Además, los ingenieros de Metro dicen que los temores de hacer un túnel bajo la escuela se han exagerado; las máquinas modernas excavadoras de túneles, que mantienen la presión del terreno en las áreas aledañas, parecen haber resuelto los problemas de construcción que afectaron a la Línea Roja (Red Line) en la década de 1990. No existen concentraciones de gas metano o pozos petroleros en el área que compliquen los trabajos de ingeniería.

Y los subterráneos bajo las escuelas no son algo fuera de lo común. Los sistemas de trenes de Washington, Portland, San Francisco y Berkeley pasan bajo planteles escolares. Aquí en Los Ángeles, la Línea Roja corre bajo dos escuelas, la Young Oak Kim Academy en Koreatown y Camino Nuevo High School, cerca de Silver Lake. El subterráneo no ha causado problemas en esas escuelas y fue construido sin la histeria colectiva que ha mostrado Beverly Hills. Los estudios de Metro dicen que no habrá impactos sobre la superficie durante la construcción, lo que significa que la escuela preparatoria de Beverly Hills no tendrá que cerrar y sus operaciones no se verán afectadas.

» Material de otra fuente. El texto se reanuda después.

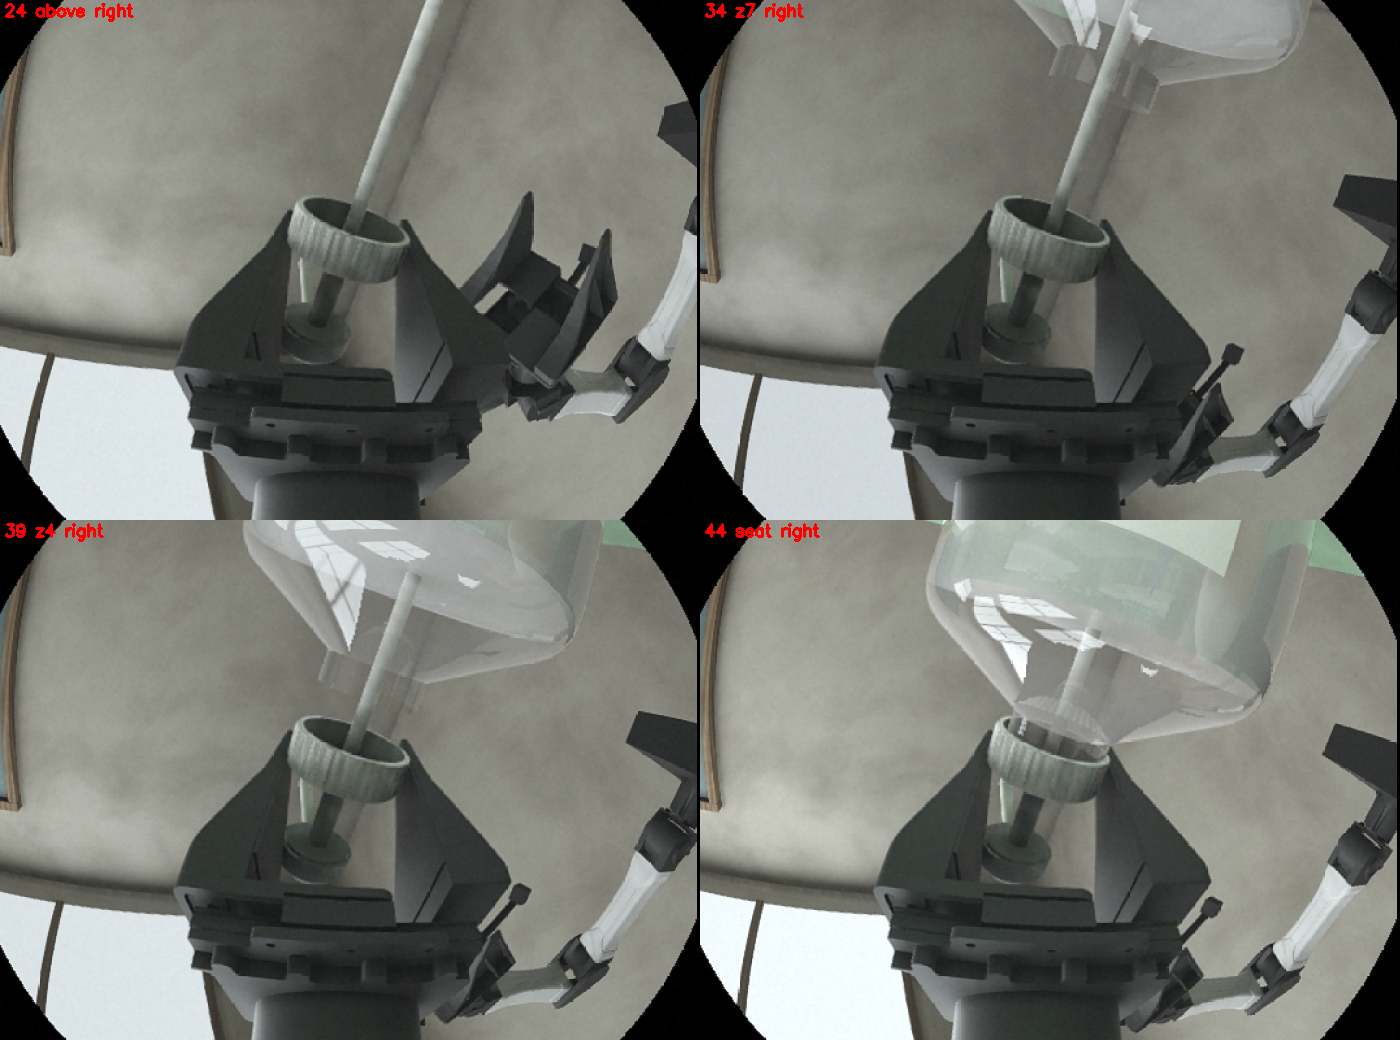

La Junta de Metro tiene programado votar el jueves sobre si aprueba o no el estudio ambiental, incluyendo las recomendaciones para ubicar las estaciones. Sin embargo, el voto podría no llevarse a cabo porque el concejo de Beverly Hills está determinado a llevar a cabo cualquier táctica dilatoria. El concejo ha programado una sesión especial el domingo para considerar si solicita una audiencia pública ante la Junta de Metro, un derecho que se concede a las ciudades afectadas por proyectos de transporte bajo un código estatal que rara vez se usa; si se aprueba la audiencia, se podría congelar el voto sobre el plan de la estación. En caso que la ciudad no consiga persuadir a Metro, podría recurrir a otras acciones. La ciudad de Beverly Hills ha estado consultando con varios abogados acerca de sus opciones legales y el presidente de la Junta de Educación, Brian Goldberg, ha amenazado con demandar a Metro si opta por hacer el túnel bajo la escuela. Eso agregaría costos al proyecto y causaría demoras indefinidas, lo que sería una bofetada a los votantes del condado de L.A. que aprobaron pagar más impuestos por las ventas para pagar por la extensión del tren subterráneo.

Hace décadas, poderosos intereses del Oeste se opusieron a la construcción del tren subterráneo y bloquearon una línea que hubiera corrido del oeste hacia el boulevard Wilshire, aparentemente porque el sistema de tren sería negativo para sus vecindarios. Los residentes de Oeste han pagado el precio pues la región es ahora una de las más congestionadas de tráfico en la nación y hay pocas opciones de transporte para los usuarios. Hoy le daremos a Beverly Hills el beneficio de la duda y creeremos que están genuinamente preocupados acerca de la seguridad de los estudiantes. Pero esos temores están fuera de la realidad y son exagerados. La Junta de Metro debe aprobar la estación Constellation y Beverly Hills debe despejar las vías.